Friday, May 18, 2012

Weekly HOMILY for May 20, 2012: The Revelation of Rock, Pebbles and Sand

Wedding Ceremony
Sean and Rebecca Ward
B-8, D-2, F-6
May 19, 2012
Holy Trinity Church, Georgetown

The Revelation of Rocks, Pebbles and Sand
By (Rev. Msgr.) Nicholas P. Amato


The Mayonnaise Jar

One day a philosophy professor stood in front of his class, holding up a large one-gallon mayonnaise jar.

Without saying a word, he took out a box of rocks, each about two inches in diameter.  He carefully put as many of these rocks into the jar as it would hold.

He then asked the class if the jar was full.  The class agreed that it was.

Then, without saying a word, the professor brought out a box of pebbles.  He gently poured them into the jar, gave the jar a few easy shakes, filling the open spaces between the rocks.

Again, he asked the class if the jar was full.  And again, the class agreed that it was full.

Then, without saying a word, the professor brought out a bag of sand.  He poured the sand around the rocks and pebbles until he had emptied the entire bag; another gentle shake.

All the little spaces between the rocks and pebbles were now full.  The professor then held up the jar.

Rocks, Pebbles, and Sand

He proclaimed: “This is your life.

“The rocks are the important things you experience, things like health and family – whatever means the most to you.  The pebbles are the other things that matter, like your job and your house.

“The sand is everything else, the small stuff, if you will. 

Now, consider the fact that, if you put the sand in the jar first, there will be no room for the rocks and pebbles.

“That is, if you focus on the small things in your life, there won’t be any room for the important things.  So pay attention to the things of the heart that really matter and make those your most important and lasting choices.”

Priorities in Marriage

That professor gives us all a valuable lesson today, and a lesson pitched especially for Sean and Rebecca.

ROCKS: Into the jar of your marriage, first place the solid rocks of your relationship as spouses – the qualities Sirach speaks of in describing a gracious wife and a loving husband. Such a relationship will make time for prayerful listening and heartfelt communication; it will allow for a quiet sacred space to share joy and accomplishments, as well as sadness and disappointments. 

It is such a relationship that has allowed you to first get Sean’s company off the ground and in a few years to turn to your career, Rebecca.

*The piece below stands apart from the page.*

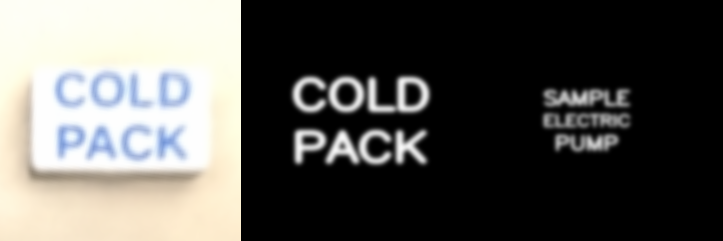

PEBBLES: Then, into the jar of your marriage, place the pebbles of careers, money, house, car – we can’t forget motorcycle – and country.

Realize that these material goods are very helpful in building and cementing your marriage, yet they remain the pebbles; they remain secondary.

SAND: And then, with these rocks and pebbles in the jar of your marriage, you will be able to see the sand of extra comforts and luxuries for what they are – as sand, as relatively unimportant.   

And with this perspective of sand, you will also see preferences, petty differences, disagreements and even hurts for what they are – as rather small in the larger scheme of life and as things that can be dealt let go of.

Conclusion

Sean and Rebecca, in our skyping together the past six months, I have come to believe that you already value this sense of priority. Let your vows to each other today confirm that valuing.

The gospel you chose for today admonishes spouses to “Leave father and mother to be joined as one” and it assures us that, “The two of you shall become one flesh.” That union of hearts is on-going and you have made an extraordinary beginning. 

So with these priorities of rocks, pebbles, and sand, and this gospel thought in mind, I invite you now to come forward and exchange vows that will join you to each other.